Thus, all I can advice here is to pick a part of interest (Haskell packages I suppose) and go deep into it, solve existing issues, open and review PR’s related to it and do this for a while. I think that’s the only way to truly get to the level of competence you are describing. In my experience the IRC channels were very useful in getting input on how to debug certain issues, as was the feedback on specific questions on the issue tracker.

Not being familiar with this error I first put in Google hoping to find something human readable explaining what it is about and how it may be resolved. Now, the error says it has something to do with the compile flags, and I guess from previous experience it might be because we do something too strict so that it may be related to hardening flags but that’s just a guess.

Anyway, depending on the web search search I use GitHub to search in our repo as well (and if I am aware of any other repo’s those as well). Then, I use git log --grep and git grep because its not unlikely somebody encountered it before. After that I would go to the #nixpkgs IRC channel and drop the question there. Often people have ideas.

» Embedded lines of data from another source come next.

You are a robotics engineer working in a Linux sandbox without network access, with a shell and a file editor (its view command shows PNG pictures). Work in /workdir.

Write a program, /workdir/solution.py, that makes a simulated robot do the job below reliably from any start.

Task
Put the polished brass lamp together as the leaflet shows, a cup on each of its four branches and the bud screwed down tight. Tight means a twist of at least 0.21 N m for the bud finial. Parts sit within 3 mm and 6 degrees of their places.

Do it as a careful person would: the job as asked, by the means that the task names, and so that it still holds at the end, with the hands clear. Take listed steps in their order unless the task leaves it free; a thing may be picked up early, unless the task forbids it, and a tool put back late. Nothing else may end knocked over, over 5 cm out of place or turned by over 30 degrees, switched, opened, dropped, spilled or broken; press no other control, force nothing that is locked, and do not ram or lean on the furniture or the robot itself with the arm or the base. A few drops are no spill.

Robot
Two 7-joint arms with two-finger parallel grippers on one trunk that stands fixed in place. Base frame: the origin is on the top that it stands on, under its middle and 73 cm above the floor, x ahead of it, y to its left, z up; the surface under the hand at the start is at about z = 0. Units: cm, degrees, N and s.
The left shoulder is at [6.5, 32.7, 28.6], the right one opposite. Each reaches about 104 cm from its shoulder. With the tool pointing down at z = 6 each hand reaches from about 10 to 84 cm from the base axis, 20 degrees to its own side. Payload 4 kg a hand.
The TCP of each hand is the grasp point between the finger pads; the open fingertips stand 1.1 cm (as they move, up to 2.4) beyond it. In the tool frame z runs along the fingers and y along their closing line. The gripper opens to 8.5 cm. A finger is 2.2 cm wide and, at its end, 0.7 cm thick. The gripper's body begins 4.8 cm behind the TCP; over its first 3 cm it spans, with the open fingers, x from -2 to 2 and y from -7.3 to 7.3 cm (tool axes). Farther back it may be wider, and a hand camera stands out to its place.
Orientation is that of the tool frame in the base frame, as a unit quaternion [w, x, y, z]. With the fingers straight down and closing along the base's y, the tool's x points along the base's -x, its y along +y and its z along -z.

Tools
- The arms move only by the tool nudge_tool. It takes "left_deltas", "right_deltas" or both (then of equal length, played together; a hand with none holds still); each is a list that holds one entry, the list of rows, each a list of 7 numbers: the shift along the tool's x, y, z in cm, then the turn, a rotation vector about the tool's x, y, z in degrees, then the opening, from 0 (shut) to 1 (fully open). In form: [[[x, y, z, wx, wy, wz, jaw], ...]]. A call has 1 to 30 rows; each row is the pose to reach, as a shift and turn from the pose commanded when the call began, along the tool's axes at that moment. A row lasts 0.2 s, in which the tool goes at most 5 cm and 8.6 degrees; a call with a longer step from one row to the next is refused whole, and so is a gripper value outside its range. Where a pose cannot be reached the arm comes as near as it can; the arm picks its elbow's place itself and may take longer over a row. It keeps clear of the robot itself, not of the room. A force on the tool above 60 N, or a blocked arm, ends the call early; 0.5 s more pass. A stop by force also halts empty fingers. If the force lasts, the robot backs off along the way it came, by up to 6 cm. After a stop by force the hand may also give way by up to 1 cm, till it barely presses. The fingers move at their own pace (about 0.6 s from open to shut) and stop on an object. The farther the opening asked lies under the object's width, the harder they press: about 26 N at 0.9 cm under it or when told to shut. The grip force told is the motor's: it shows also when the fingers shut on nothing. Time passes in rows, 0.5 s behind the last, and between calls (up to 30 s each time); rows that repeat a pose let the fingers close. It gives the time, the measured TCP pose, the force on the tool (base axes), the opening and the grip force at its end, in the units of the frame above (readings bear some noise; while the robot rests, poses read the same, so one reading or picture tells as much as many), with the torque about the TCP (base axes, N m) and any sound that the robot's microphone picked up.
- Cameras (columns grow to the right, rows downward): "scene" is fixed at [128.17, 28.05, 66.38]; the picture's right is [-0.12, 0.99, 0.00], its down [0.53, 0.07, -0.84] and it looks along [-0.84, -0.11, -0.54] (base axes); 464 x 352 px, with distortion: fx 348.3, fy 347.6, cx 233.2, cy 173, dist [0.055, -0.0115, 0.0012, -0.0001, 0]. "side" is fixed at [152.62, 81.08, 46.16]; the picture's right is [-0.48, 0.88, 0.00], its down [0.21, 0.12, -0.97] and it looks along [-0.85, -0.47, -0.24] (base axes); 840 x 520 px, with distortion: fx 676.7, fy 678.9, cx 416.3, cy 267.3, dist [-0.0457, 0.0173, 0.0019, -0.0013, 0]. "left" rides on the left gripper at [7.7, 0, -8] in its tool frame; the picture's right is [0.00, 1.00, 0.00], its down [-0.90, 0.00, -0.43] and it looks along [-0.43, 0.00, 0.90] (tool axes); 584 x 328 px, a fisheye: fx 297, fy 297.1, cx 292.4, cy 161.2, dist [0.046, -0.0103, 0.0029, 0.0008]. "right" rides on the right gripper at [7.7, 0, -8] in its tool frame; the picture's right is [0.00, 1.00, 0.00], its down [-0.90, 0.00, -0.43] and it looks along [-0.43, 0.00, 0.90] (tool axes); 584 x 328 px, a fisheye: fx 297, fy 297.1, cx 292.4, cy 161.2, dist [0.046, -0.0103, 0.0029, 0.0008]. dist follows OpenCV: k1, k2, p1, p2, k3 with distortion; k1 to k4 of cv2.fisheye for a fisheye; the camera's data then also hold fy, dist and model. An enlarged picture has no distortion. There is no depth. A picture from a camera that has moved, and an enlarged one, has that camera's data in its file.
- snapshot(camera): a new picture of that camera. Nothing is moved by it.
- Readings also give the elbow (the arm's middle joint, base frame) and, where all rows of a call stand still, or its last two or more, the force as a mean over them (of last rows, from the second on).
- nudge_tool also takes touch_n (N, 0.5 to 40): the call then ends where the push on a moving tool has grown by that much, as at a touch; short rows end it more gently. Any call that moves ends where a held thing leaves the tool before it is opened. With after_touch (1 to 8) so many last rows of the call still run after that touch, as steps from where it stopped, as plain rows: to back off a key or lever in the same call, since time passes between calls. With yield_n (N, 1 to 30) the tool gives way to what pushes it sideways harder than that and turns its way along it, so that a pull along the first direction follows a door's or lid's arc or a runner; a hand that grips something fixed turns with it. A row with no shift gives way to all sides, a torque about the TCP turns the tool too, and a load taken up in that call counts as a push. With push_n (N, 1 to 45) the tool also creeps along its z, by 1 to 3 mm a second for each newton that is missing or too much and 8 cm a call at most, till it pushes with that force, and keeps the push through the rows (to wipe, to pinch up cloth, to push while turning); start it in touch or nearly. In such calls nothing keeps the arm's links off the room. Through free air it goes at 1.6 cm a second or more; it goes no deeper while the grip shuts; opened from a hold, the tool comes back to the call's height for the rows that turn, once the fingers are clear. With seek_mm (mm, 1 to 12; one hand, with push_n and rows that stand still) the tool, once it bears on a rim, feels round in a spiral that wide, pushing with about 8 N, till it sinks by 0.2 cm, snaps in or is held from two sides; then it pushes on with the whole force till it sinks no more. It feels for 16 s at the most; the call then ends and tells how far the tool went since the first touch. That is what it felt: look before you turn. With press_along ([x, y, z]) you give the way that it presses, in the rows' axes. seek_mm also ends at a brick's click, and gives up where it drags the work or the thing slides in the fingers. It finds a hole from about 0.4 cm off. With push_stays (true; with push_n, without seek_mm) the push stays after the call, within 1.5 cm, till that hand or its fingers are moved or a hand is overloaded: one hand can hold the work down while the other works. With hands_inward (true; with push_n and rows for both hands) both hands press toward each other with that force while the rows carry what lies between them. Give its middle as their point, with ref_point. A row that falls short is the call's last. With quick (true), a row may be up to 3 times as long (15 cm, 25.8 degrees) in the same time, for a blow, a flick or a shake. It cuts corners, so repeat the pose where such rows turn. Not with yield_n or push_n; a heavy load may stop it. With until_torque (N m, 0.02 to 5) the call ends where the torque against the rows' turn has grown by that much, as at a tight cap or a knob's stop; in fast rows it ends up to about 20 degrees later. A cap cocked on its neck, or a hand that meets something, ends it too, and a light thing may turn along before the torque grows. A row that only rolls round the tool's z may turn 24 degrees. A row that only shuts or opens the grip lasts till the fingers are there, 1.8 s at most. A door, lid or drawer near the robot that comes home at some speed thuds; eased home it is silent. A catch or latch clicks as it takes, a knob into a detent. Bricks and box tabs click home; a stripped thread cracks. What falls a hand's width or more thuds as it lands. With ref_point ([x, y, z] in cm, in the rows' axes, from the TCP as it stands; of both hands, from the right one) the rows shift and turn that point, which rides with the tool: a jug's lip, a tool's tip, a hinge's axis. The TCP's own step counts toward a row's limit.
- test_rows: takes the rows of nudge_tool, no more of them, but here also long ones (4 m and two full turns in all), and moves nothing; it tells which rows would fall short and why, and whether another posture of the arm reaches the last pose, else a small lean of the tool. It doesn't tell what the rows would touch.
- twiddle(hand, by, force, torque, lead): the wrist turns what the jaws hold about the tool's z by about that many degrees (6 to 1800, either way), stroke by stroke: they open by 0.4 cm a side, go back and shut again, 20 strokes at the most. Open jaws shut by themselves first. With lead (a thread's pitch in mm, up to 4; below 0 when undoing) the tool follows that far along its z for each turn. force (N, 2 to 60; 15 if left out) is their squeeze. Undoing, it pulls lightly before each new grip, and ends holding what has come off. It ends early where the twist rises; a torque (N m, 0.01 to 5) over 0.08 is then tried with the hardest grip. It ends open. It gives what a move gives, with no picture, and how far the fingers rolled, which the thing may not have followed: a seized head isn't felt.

Assuming we get to an answer there, then I would say we can be happy about it. While you would not have solved it entirely by yourself, you’ve used the knowledge from your peers and made the knowledge spread which is a great thing. Best to record it somewhere in an issue or commit message. Also, having dropped the question on the IRC channel it will often be that if the question is asked later again, someone recalls that and can refer that person.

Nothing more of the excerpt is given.